L’un des premiers gestes de Julien Denormandie, nouveau ministre de l’Agriculture supposé conduire la transition de l’agriculture vers le « monde d’après », a consisté à demander la levée de l’interdiction des néonicotinoïdes afin de lutter contre la jaunisse de la betterave. Cette virose connue des producteurs a sévi cette année et va durement affecter […]

Ecrit par Bruno Bourgeon, porte-parole d’AID – le mardi 18 août 2020 à 14H55

L’un des premiers gestes de Julien Denormandie, nouveau ministre de l’Agriculture supposé conduire la transition de l’agriculture vers le « monde d’après », a consisté à demander la levée de l’interdiction des néonicotinoïdes afin de lutter contre la jaunisse de la betterave.

Cette virose connue des producteurs a sévi cette année et va durement affecter la récolte. Elle est transmise par le puceron vert du pêcher, une espèce qui se nourrit de toutes sortes de végétaux, dont les feuilles de betterave. Pour éviter que le virus ne ravage les champs, il est essentiel d’y contenir la présence de ces pucerons, même si 1 % seulement est porteur.

A la faveur de l’hiver dernier, marqué par un record de chaleur, ces pucerons ont pullulé et se sont régalés de feuilles de betteraves. D’où la crise actuelle, qui doit plus à un aléa climatique que des fonds assurantiels devraient gérer, qu’à une interdiction des néonicotinoïdes déjà effective depuis deux ans. Le plan d’action gouvernemental du 6 août dernier n’en prévoit pas moins de ré-autoriser en 2021-22-23 l’usage de ces neurotoxiques.
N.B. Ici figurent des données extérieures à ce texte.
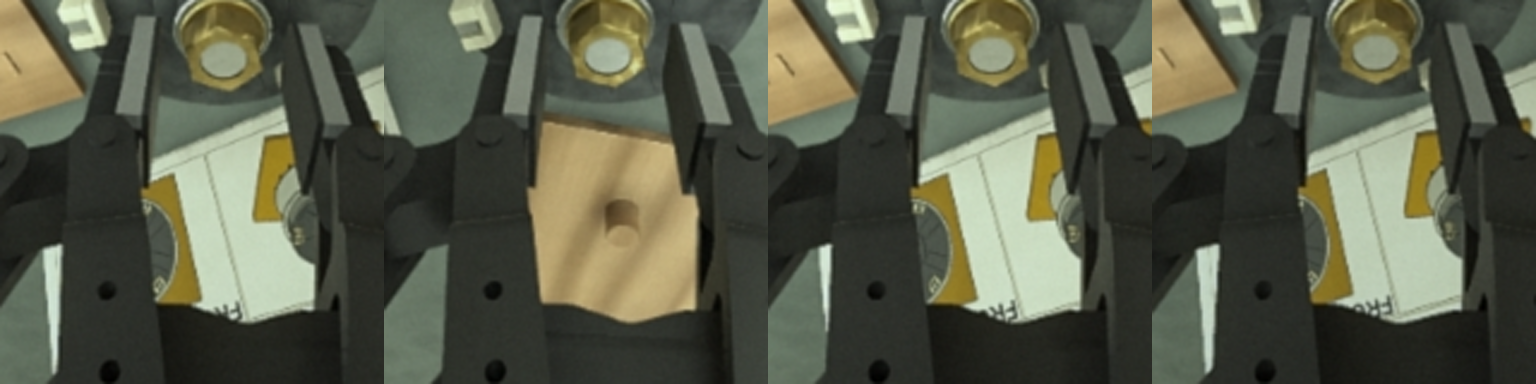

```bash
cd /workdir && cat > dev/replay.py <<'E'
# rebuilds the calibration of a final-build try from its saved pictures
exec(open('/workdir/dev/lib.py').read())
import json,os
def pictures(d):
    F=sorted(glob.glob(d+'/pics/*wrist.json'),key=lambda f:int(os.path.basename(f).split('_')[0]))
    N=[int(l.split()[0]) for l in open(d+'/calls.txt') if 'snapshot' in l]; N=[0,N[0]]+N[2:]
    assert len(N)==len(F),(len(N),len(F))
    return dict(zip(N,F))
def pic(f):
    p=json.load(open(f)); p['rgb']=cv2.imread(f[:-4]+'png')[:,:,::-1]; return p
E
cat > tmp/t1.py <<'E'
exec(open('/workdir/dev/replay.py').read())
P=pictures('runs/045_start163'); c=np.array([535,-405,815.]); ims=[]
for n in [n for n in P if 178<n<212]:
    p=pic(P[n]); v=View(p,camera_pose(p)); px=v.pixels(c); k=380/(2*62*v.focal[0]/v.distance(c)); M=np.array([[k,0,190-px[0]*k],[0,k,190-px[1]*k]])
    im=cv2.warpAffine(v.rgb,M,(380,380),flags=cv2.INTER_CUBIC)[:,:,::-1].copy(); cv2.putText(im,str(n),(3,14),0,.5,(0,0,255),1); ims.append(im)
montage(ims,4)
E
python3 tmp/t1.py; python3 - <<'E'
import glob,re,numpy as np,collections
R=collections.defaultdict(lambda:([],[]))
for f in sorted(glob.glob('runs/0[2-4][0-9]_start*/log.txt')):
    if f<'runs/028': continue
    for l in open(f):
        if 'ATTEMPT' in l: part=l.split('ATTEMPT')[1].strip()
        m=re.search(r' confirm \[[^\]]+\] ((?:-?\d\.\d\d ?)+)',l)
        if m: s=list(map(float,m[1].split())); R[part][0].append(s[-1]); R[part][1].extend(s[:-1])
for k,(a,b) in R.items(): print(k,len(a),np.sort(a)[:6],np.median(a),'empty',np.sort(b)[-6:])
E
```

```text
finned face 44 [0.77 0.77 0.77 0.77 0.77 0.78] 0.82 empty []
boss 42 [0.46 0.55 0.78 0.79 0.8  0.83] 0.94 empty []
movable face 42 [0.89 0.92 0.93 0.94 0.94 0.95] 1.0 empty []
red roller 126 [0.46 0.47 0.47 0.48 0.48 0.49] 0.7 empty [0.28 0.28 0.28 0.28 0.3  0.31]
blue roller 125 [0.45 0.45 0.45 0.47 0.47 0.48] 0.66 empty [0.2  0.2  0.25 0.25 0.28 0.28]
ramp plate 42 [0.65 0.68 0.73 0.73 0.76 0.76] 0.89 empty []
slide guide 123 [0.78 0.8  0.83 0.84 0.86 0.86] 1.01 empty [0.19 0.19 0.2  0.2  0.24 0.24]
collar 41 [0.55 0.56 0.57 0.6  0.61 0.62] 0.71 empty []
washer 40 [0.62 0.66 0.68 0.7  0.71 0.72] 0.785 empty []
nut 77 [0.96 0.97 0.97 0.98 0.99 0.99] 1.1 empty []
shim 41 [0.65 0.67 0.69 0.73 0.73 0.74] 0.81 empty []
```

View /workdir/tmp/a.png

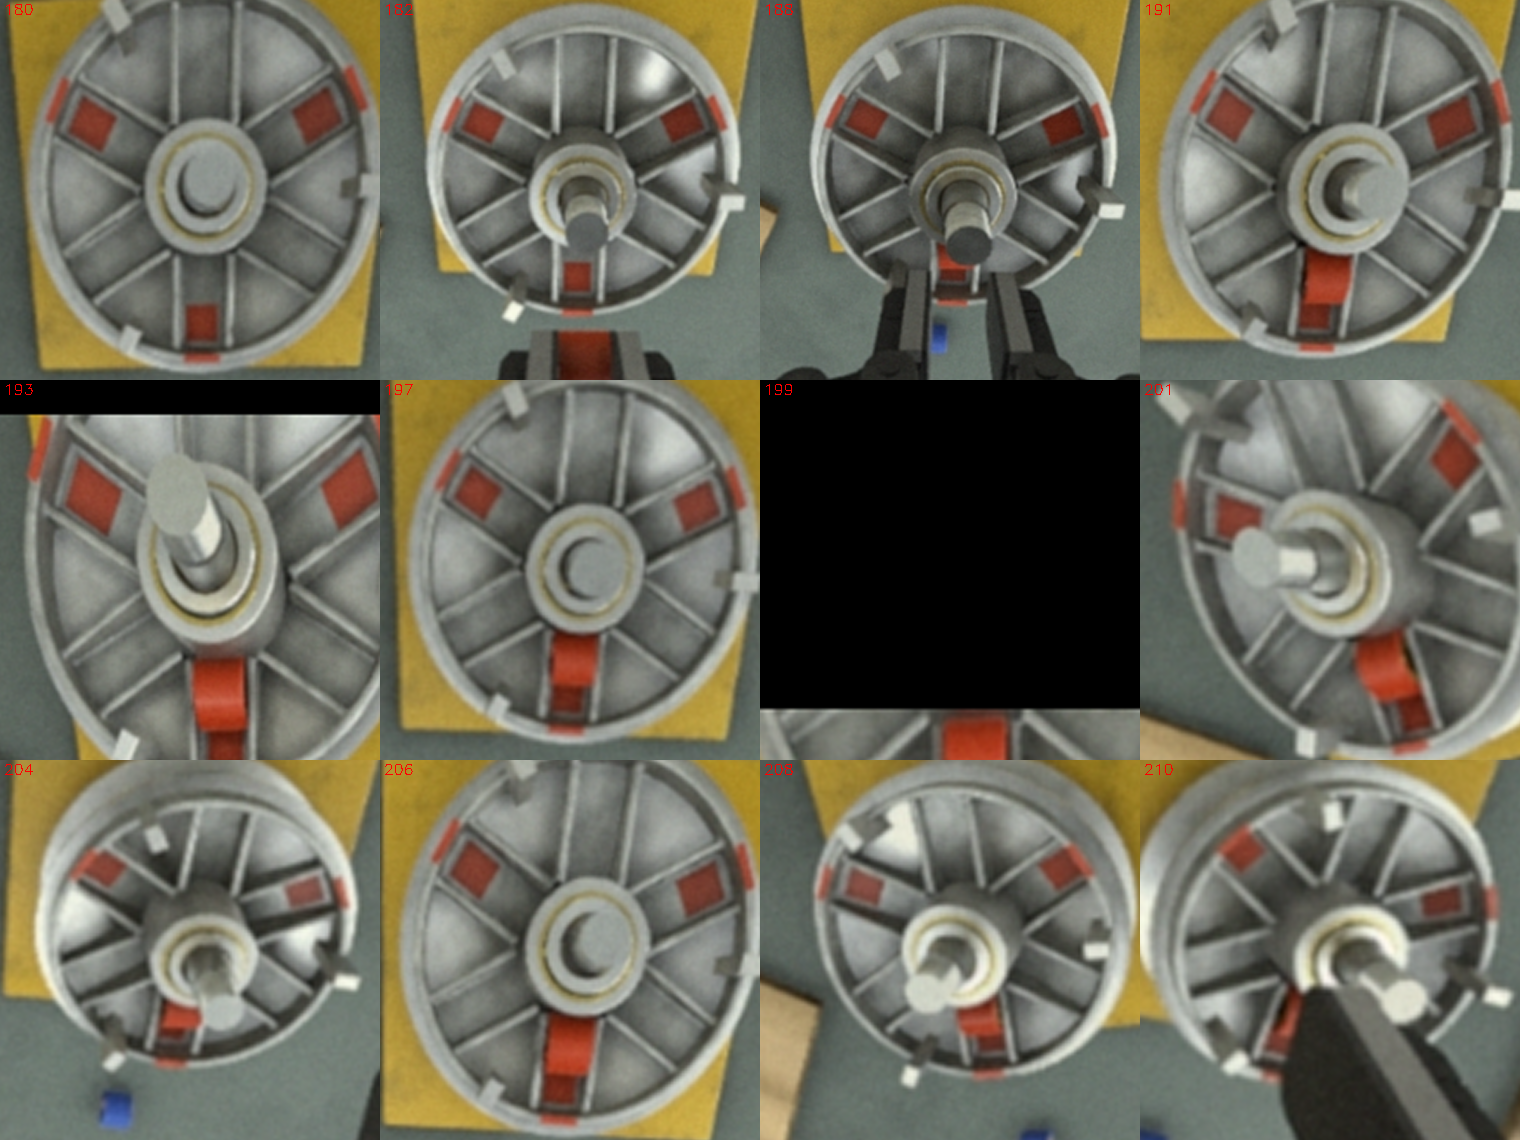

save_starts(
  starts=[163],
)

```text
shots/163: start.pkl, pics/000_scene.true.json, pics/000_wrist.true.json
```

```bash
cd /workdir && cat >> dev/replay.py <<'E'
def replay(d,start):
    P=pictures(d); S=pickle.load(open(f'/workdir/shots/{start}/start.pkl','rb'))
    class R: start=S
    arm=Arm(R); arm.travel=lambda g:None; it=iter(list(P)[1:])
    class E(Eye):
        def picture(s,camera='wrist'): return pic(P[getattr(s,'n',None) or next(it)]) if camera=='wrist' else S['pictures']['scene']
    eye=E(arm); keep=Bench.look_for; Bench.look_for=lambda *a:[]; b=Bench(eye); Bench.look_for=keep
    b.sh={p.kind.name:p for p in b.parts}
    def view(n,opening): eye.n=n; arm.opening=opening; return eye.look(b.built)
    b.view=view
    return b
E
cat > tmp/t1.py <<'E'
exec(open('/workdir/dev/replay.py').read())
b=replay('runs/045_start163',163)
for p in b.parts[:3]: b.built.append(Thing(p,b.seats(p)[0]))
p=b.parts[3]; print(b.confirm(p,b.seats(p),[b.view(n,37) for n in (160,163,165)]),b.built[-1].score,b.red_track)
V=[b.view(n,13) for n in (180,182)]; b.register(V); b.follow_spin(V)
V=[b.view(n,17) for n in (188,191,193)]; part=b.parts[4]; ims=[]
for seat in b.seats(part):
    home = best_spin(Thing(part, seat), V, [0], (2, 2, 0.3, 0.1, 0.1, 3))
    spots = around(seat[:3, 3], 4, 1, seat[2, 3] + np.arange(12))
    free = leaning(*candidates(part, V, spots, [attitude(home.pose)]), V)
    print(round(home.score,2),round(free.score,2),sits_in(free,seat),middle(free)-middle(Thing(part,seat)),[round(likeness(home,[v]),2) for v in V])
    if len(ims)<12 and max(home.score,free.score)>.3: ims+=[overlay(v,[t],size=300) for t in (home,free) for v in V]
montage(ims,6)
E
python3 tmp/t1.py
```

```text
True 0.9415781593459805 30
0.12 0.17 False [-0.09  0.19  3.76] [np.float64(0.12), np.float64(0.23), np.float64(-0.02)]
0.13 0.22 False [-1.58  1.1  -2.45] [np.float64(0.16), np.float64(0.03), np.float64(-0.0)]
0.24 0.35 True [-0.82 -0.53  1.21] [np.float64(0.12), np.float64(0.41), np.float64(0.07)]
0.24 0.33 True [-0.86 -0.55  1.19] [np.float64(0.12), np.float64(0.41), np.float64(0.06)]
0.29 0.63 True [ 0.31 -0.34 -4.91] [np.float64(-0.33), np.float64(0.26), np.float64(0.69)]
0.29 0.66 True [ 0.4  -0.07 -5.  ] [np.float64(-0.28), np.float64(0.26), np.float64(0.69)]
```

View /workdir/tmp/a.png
Il faudra modifier la loi biodiversité de 2016 qui les avait interdits fin 2018. Un vote aura lieu cet automne. Il placera les parlementaires devant une lourde responsabilité face aux électeurs sensibilisés. S’ils valident la mesure, d’autres filières réclameront une dérogation, avec l’argument que les insectes pollinisateurs seront peu affectés, n’allant pas sur ces plantes.

Ainsi l’association des producteurs de maïs (AGPM) a déjà demandé le 6 août à bénéficier du même traitement, au motif d’une impasse technique pour contrôler le taupin, un coléoptère ravageur de cette culture. Et pourquoi pas demain les céréaliers, puisque le puceron est aussi vecteur de la jaunisse de l’orge ? Dans ce cas, c’est l’ensemble du territoire français qui pourrait être touché par le retour des néonicotinoïdes, et pas seulement des champs de betteraves, dont l’empreinte est limitée (400 000 hectares, 1,4 % de la surface agricole). 

La justification du syndicat des betteraviers (CGB) et de la FNSEA, reprise par le ministre de l’Agriculture, est qu’il n’existe pas d’alternative et qu’il faut se donner du temps pour trouver des solutions. Mensonge ! L’Inrae (Institut national de recherche pour l’agriculture, l’alimentation et l’environnement) a présenté fin juillet un plan d’action qui repose non sur des produits de substitution satisfaisants (qui en effet n’existent pas) mais sur la restauration des équilibres biologiques, ce qui impliquerait de mieux rémunérer les producteurs pour adopter des pratiques agricoles plus complexes, donc plus coûteuses en temps de travail.

 « Nous sommes dans une situation où il n’y a plus de régulation biologique, alerte Christian Huygue, son directeur scientifique. Les chaînes trophiques sont rompues. » Traduction : les insecticides tuent les ennemis des cultures, mais aussi leurs prédateurs. Si les pucerons pullulent, c’est qu’il n’y a plus de coccinelles ni de syrphes pour les manger.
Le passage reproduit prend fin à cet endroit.